春節前夕,王引萍女士到我家送來了她《明清小說女性研究》的書稿,約請我為之作序。引萍女士是我早年的同窗西北大學趙俊玠教授指導的碩士研究生,1988年畢業後到西北第二民族學院中文係工作。我們曾共同講授中國古代文學課。引萍樸訥內秀,勤奮嚴謹,愛崗敬業,不善交際,不事張揚。我們除了教學和為共同科研課題的交往外,很少接觸。這次她竟然登門送書稿,令我興奮和快慰。
我首先閱讀了《中國文學中叛逆女性形象的演變》一文。這是因為上世紀六十年代初,我在寧夏大學學術報告會上作過《我國第一首長篇敘事詩——孔雀東南飛》的講演,其中有個子題是“中國文學古代婦女形象畫廊”。記得當時反響不一,有的先生說,我是“野狐禪”,“怎麼能把不同時代人物形象硬扯在一起!”當時我不以為然。今天一看到此類題目,就急於先睹為快。
在我國漫長的古代文學史上出現了難以計數的女性形象,而引萍此文卻能從其中篩選出劉蘭芝、崔鶯鶯、杜麗娘、林黛玉、黃繡球這五個有理想、有追求、具有一定叛逆精神的女性形象加以剖析,確實難得。作者從文本入手,認為由於這些人物所處社會與文化背景的不同,她們的理想、追求和反抗舊傳統的深度、強度也必然出現差異。這種差異顯示了中國文學中女性形象演變的軌跡,具有一定的文化意義。這表現了女性自我意識的覺醒,以及在封建桎梏下婦女解放的趨勢。此文顯示了作者在科研工作中善於研究大量繁雜資料,具備較強的去粗取精、以精馭繁的能力。更重要的是對我的啟示,當年我的研究,雖然涉及一些人物形象個性的差異,但是多停留在共性的類比上,未能突出“演變”二字。再者,當年還無意識地停留在男權意識的樊籬之中,用傳統觀念研讀中國文學中的婦女形象。而此文作者能以近年來比較前沿的女性主義視角對古代文學中女性形象及其演變軌跡進行研討,並把女性形象的演變和封建社會的演進、社會文化的演進聯係起來。這些對今日婦女解放、婦女問題的解決,以及文學創作中女性形象的塑造,都具有啟發意義。因此,我認為這篇文章有深度、有新意、有學術價值。

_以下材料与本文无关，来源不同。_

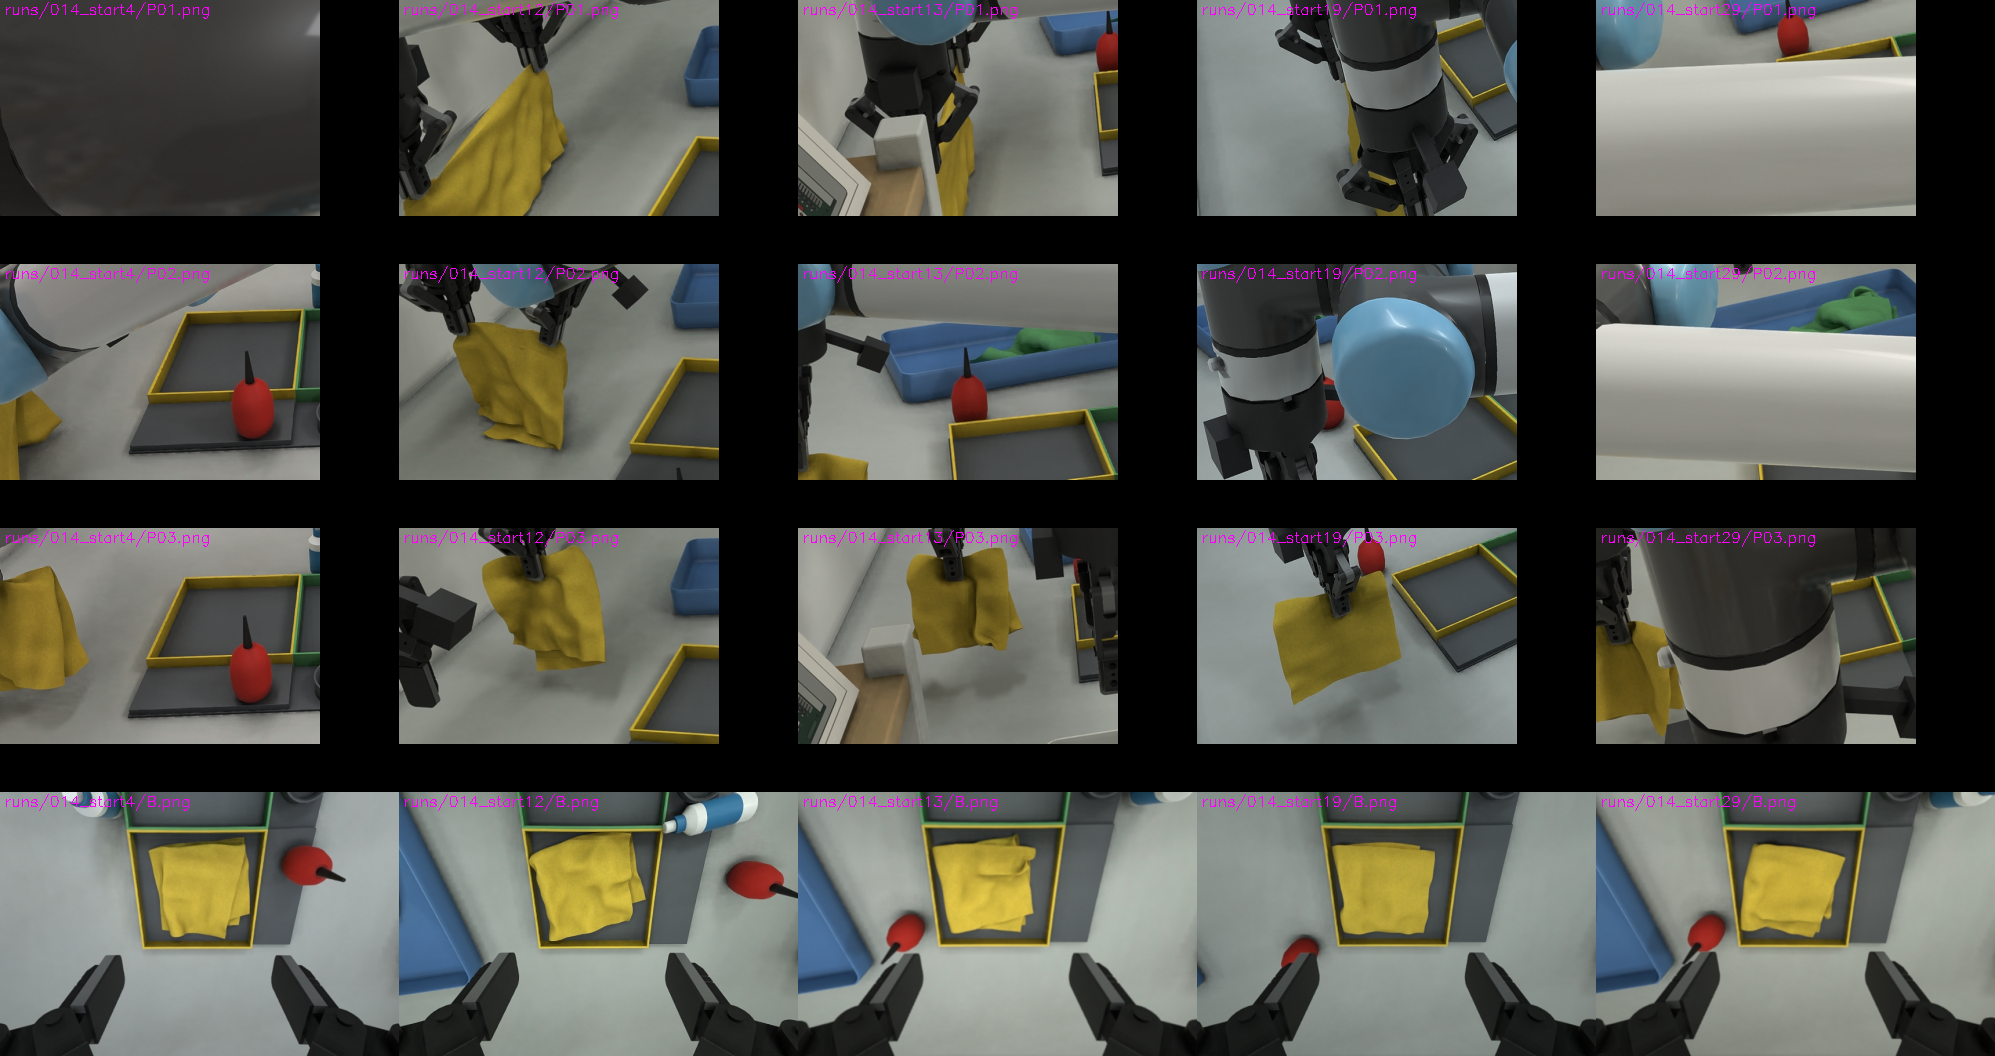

在“叛逆女性形象”和《略論明代文學中的女性審美形象》等文中都提到《牡丹亭》和杜麗娘。這使我回憶起“文革”前,我在寧夏大學中文係的幾個年級都講過我國明代的《牡丹亭》和英國的《羅密歐與朱麗葉》恰似世界文學史上的同胞姐妹。湯顯祖(公元1550~1616)、莎士比(公元1564~1616),他二位並非同年誕生,卻為同年逝去。湯氏可說是莎氏之兄,長14歲。然而《牡丹亭》結局是喜劇,《羅密歐與朱麗葉》結局是悲劇,兩劇都寫出女主人公為愛情出生入死的撼動人心的有序代愛情故事。二劇都塑造了純潔美麗、敢於反抗封建傳統勢力、堅貞不渝、大膽追求愛情幸福可愛的青年女性形象。從某種意義上說,朱麗葉是西方的杜麗娘,杜麗娘又是東方的朱麗葉。二劇的主題思想同樣揭露了封建製度的腐朽不合理,歌頌了青年男女對純潔愛情的渴望和追求,表達了可貴的人文主義思想。然而,莎氏此劇寫在歐洲文藝複興高潮時期,距英國最初建立的資產階級共和國僅隻數十年。湯顯祖的《牡丹亭》完成於他棄官歸鄉的1598年(即明萬曆二十六年),距我國封建社會解體帝製的崩潰尚有三百餘年的漫漫長夜。如果說《羅密歐與朱麗葉》在為愛情出生入死、反抗封建是人文主義的啟明星的話,那麼《杜麗娘》則是在漫漫長夜升起的夜半明亮的星辰。在明代理學思想森嚴的禁錮下,劇本表達了以“情”戰勝“理”,其文化意義更加難能可貴而深遠。當時我的這些講法得一些同學的歡迎,然而亦遭到了我是“野狐禪”的非議。直至今日看到引萍的文章,卻使我甚得啟發。
文中指出在杜麗娘身上充分體現了封建禮法對女性的壓抑和女性自身情愛意識的覺醒,對愛情的熱切渴望和執著追求。湯顯祖通過這一形象肯定了人的自由權利和愛情的崇高,有其崇尚個性解放和至真之情,反對理學禁錮的文化意義。
但是,如果用“父母之命,媒妁之言”的婚姻模式來解讀的話,仍可發現其中的問題。如果說鶯鶯是借助於紅娘,那麼麗娘則是借助於夢境和皇帝,從實質上說,二人都有“媒妁”的參與和促進。此外,麗娘鼓勵柳夢梅追求功名富貴,最後也是以“金榜題名”大團圓收尾,這又表現了她思想意識中陳舊的依附男性的心態。作者這些分析是新穎而深刻的。